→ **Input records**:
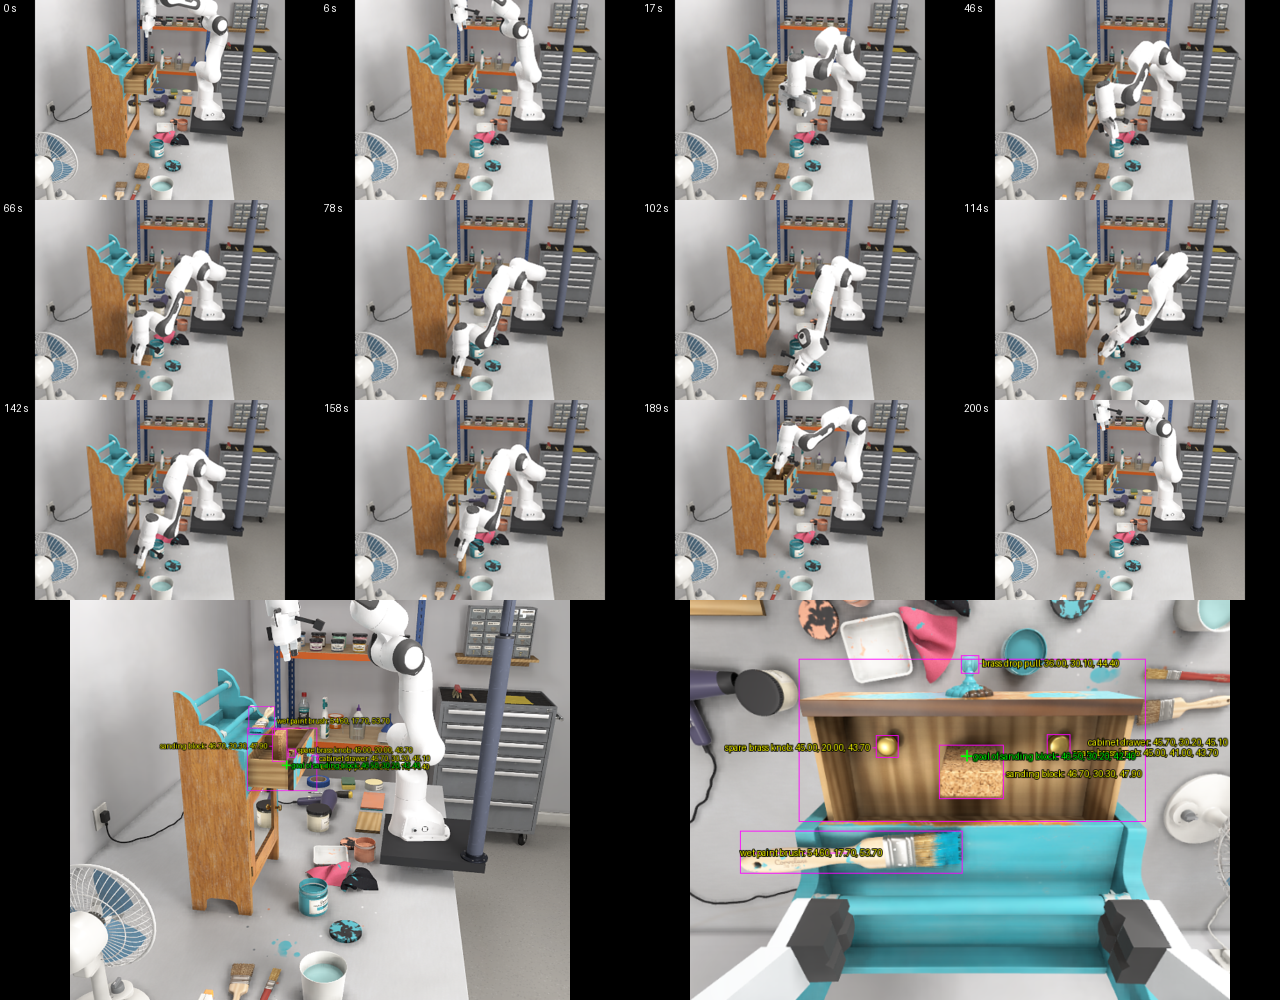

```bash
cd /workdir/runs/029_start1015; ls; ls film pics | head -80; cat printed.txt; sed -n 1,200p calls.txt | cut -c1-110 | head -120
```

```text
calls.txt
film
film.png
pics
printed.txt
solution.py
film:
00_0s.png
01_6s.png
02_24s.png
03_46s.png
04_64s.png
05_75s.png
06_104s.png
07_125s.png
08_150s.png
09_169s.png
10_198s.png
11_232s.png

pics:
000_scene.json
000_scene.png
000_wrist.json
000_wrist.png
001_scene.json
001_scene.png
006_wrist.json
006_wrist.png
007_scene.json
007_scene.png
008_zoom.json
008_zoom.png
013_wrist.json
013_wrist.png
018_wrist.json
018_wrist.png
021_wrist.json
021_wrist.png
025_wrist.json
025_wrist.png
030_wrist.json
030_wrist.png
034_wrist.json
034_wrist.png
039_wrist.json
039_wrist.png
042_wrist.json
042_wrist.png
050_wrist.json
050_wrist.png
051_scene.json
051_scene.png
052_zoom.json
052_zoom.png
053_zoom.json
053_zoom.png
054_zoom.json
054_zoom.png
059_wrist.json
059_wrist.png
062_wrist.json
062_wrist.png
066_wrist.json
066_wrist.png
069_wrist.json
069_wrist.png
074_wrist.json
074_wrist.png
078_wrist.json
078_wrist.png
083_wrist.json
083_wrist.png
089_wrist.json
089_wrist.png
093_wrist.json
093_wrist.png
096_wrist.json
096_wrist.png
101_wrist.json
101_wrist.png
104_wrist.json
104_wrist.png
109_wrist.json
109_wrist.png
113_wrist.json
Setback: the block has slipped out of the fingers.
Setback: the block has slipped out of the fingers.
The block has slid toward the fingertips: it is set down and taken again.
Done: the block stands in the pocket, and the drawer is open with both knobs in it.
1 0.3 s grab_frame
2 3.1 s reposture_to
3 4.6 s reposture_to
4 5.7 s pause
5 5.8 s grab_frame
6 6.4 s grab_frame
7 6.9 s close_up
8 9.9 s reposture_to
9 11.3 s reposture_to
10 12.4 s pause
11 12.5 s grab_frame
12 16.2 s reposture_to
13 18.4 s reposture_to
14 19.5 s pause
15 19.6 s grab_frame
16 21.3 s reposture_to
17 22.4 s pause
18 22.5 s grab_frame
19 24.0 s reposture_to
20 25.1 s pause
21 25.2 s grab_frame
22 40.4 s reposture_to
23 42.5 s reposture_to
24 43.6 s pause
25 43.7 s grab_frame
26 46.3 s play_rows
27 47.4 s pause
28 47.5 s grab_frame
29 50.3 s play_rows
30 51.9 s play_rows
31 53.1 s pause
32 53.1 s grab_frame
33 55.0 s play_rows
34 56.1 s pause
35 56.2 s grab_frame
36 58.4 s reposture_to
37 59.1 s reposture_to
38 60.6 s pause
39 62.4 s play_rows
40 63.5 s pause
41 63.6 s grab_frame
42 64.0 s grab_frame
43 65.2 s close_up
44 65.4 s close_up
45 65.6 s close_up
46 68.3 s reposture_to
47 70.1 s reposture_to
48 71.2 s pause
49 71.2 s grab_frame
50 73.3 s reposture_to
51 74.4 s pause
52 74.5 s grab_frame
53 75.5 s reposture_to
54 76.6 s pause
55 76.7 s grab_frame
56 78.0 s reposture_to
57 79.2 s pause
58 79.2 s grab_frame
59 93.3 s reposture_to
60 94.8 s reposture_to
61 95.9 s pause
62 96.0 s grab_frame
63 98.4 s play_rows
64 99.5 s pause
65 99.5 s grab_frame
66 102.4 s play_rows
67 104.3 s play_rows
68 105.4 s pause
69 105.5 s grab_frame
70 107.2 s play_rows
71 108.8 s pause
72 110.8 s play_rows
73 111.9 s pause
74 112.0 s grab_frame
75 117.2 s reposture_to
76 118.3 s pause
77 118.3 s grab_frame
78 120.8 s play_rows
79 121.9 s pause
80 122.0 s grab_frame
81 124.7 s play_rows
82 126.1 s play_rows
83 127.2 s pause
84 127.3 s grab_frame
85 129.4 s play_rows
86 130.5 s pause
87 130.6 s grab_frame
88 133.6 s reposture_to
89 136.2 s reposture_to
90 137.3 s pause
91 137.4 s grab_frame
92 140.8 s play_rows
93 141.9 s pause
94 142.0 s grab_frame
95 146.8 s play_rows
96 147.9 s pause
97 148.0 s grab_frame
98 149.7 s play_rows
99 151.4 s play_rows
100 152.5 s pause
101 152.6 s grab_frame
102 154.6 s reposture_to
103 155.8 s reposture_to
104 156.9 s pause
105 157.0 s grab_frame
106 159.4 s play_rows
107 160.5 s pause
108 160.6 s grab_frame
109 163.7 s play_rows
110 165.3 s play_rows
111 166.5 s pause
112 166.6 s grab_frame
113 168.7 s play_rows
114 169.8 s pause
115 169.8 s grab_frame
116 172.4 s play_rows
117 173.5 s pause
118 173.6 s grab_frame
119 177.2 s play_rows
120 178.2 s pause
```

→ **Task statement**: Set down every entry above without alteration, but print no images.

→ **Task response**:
```bash
cd /workdir/runs/029_start1015; ls; ls film pics | head -80; cat printed.txt; sed -n 1,200p calls.txt | cut -c1-110 | head -120
```

```text
calls.txt
film
film.png
pics
printed.txt
solution.py
film:
00_0s.png
01_6s.png
02_24s.png
03_46s.png
04_64s.png
05_75s.png
06_104s.png
07_125s.png
08_150s.png
09_169s.png
10_198s.png
11_232s.png

pics:
000_scene.json
000_scene.png
000_wrist.json
000_wrist.png
001_scene.json
001_scene.png
006_wrist.json
006_wrist.png
007_scene.json
007_scene.png
008_zoom.json
008_zoom.png
013_wrist.json
013_wrist.png
018_wrist.json
018_wrist.png
021_wrist.json
021_wrist.png
025_wrist.json
025_wrist.png
030_wrist.json
030_wrist.png
034_wrist.json
034_wrist.png
039_wrist.json
039_wrist.png
042_wrist.json
042_wrist.png
050_wrist.json
050_wrist.png
051_scene.json
051_scene.png
052_zoom.json
052_zoom.png
053_zoom.json
053_zoom.png
054_zoom.json
054_zoom.png
059_wrist.json
059_wrist.png
062_wrist.json
062_wrist.png
066_wrist.json
066_wrist.png
069_wrist.json
069_wrist.png
074_wrist.json
074_wrist.png
078_wrist.json
078_wrist.png
083_wrist.json
083_wrist.png
089_wrist.json
089_wrist.png
093_wrist.json
093_wrist.png
096_wrist.json
096_wrist.png
101_wrist.json
101_wrist.png
104_wrist.json
104_wrist.png
109_wrist.json
109_wrist.png
113_wrist.json
Setback: the block has slipped out of the fingers.
Setback: the block has slipped out of the fingers.
The block has slid toward the fingertips: it is set down and taken again.
Done: the block stands in the pocket, and the drawer is open with both knobs in it.
1 0.3 s grab_frame
2 3.1 s reposture_to
3 4.6 s reposture_to
4 5.7 s pause
5 5.8 s grab_frame
6 6.4 s grab_frame
7 6.9 s close_up
8 9.9 s reposture_to
9 11.3 s reposture_to
10 12.4 s pause
11 12.5 s grab_frame
12 16.2 s reposture_to
13 18.4 s reposture_to
14 19.5 s pause
15 19.6 s grab_frame
16 21.3 s reposture_to
17 22.4 s pause
18 22.5 s grab_frame
19 24.0 s reposture_to
20 25.1 s pause
21 25.2 s grab_frame
22 40.4 s reposture_to
23 42.5 s reposture_to
24 43.6 s pause
25 43.7 s grab_frame
26 46.3 s play_rows
27 47.4 s pause
28 47.5 s grab_frame
29 50.3 s play_rows
30 51.9 s play_rows
31 53.1 s pause
32 53.1 s grab_frame
33 55.0 s play_rows
34 56.1 s pause
35 56.2 s grab_frame
36 58.4 s reposture_to
37 59.1 s reposture_to
38 60.6 s pause
39 62.4 s play_rows
40 63.5 s pause
41 63.6 s grab_frame
42 64.0 s grab_frame
43 65.2 s close_up
44 65.4 s close_up
45 65.6 s close_up
46 68.3 s reposture_to
47 70.1 s reposture_to
48 71.2 s pause
49 71.2 s grab_frame
50 73.3 s reposture_to
51 74.4 s pause
52 74.5 s grab_frame
53 75.5 s reposture_to
54 76.6 s pause
55 76.7 s grab_frame
56 78.0 s reposture_to
57 79.2 s pause
58 79.2 s grab_frame
59 93.3 s reposture_to
60 94.8 s reposture_to
61 95.9 s pause
62 96.0 s grab_frame
63 98.4 s play_rows
64 99.5 s pause
65 99.5 s grab_frame
66 102.4 s play_rows
67 104.3 s play_rows
68 105.4 s pause
69 105.5 s grab_frame
70 107.2 s play_rows
71 108.8 s pause
72 110.8 s play_rows
73 111.9 s pause
74 112.0 s grab_frame
75 117.2 s reposture_to
76 118.3 s pause
77 118.3 s grab_frame
78 120.8 s play_rows
79 121.9 s pause
80 122.0 s grab_frame
81 124.7 s play_rows
82 126.1 s play_rows
83 127.2 s pause
84 127.3 s grab_frame
85 129.4 s play_rows
86 130.5 s pause
87 130.6 s grab_frame
88 133.6 s reposture_to
89 136.2 s reposture_to
90 137.3 s pause
91 137.4 s grab_frame
92 140.8 s play_rows
93 141.9 s pause
94 142.0 s grab_frame
95 146.8 s play_rows
96 147.9 s pause
97 148.0 s grab_frame
98 149.7 s play_rows
99 151.4 s play_rows
100 152.5 s pause
101 152.6 s grab_frame
102 154.6 s reposture_to
103 155.8 s reposture_to
104 156.9 s pause
105 157.0 s grab_frame
106 159.4 s play_rows
107 160.5 s pause
108 160.6 s grab_frame
109 163.7 s play_rows
110 165.3 s play_rows
111 166.5 s pause
112 166.6 s grab_frame
113 168.7 s play_rows
114 169.8 s pause
115 169.8 s grab_frame
116 172.4 s play_rows
117 173.5 s pause
118 173.6 s grab_frame
119 177.2 s play_rows
120 178.2 s pause
```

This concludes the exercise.